Eleven years ago, the Government Accountability Office (GAO) issued a report about NASA’s effectiveness—or lack of effectiveness—as a knowledge organization. Ed Hoffman Conducting its audit in the aftermath of the failures of the Mars Polar Lander and the Mars Climate Orbiter, GAO found “fundamental weaknesses in the collection and sharing of lessons learned agency-wide.” GAO concluded that, “NASA needs to strengthen its lessons learning in the context of its overall efforts to develop and implement an effective knowledge management program.”

The GAO report spurred a new focus on knowledge across NASA. Many centers and mission directorates either initiated or formalized existing knowledge management efforts. This was a start, but it did not solve the issue overnight. Following the Columbia accident a year later, the Columbia Accident Investigation Board wrote that, “NASA’s current organization has not demonstrated the characteristics of a learning organization.” The persistence of the problem showed that knowledge effectiveness depends on more than just systems for sharing lessons learned or best practices. It also requires an open culture in which people can speak openly about what they know without fear of retribution. There was more work to be done.

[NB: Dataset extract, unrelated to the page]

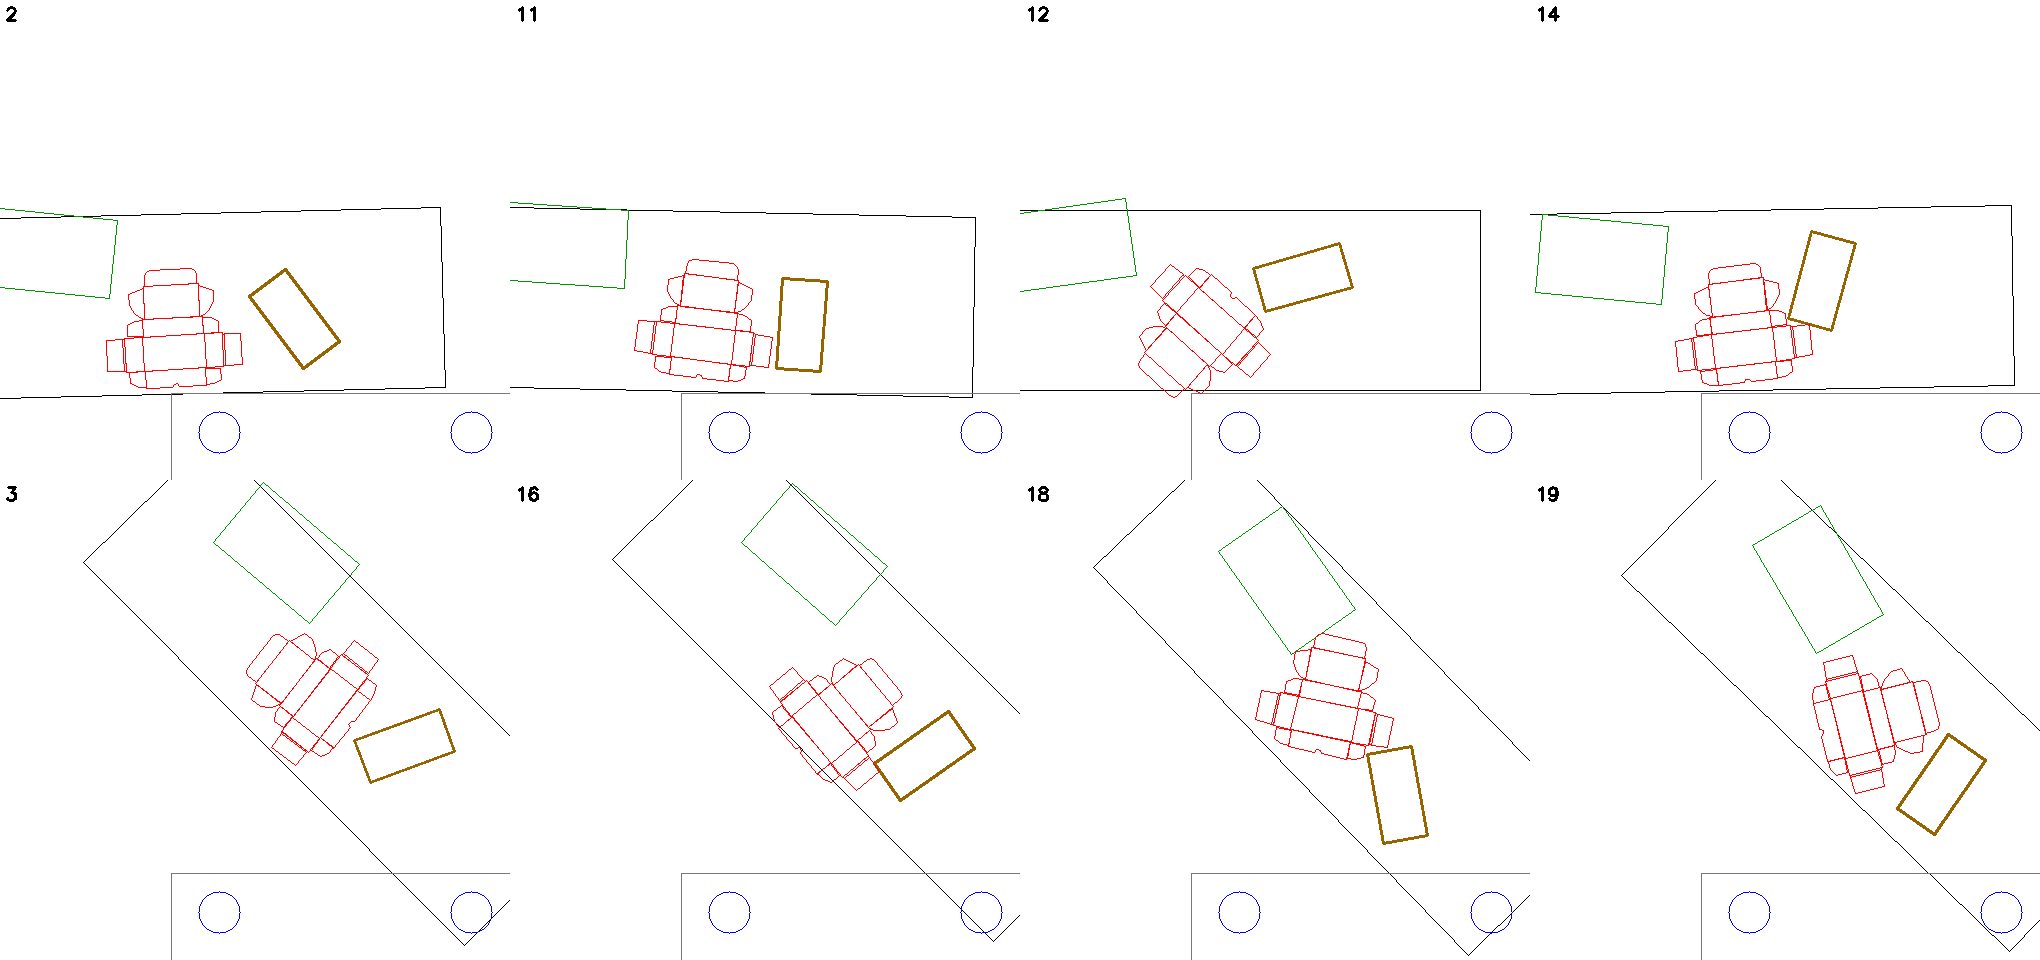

Today, NASA is a different organization than it was a decade ago. The importance of knowledge has been recognized throughout the agency. When tough programmatic decisions arise, leaders such as Chief Engineer Mike Ryschkewitsch encourage capturing those stories as case studies or articles that include rich context and quotes from multiple practitioners with divergent views. Painstaking efforts have been made to document the closeout of Space Shuttle and Constellation to preserve the invaluable knowledge developed in the course of those programs. Every center and mission directorate has either a chief knowledge officer or a point of contact to serve as the advocate for the knowledge needs of the organization’s practitioners. Cross-agency support organizations such as the NASA Safety Center and the NASA Engineering Network foster knowledge exchanges that connect practitioners throughout the agency. These interwoven threads are helping create a resilient knowledge organization.

We are not there yet. Knowledge is not universally accessible across organizational lines. Half the NASA workforce is eligible for retirement and could walk out the door with critical knowledge that has not yet been passed on to others. Young professionals at the other end of the career path have had fewer opportunities than previous generations at NASA to get hands-on experience.

So there is plenty left to do. But it has been a decade of real progress.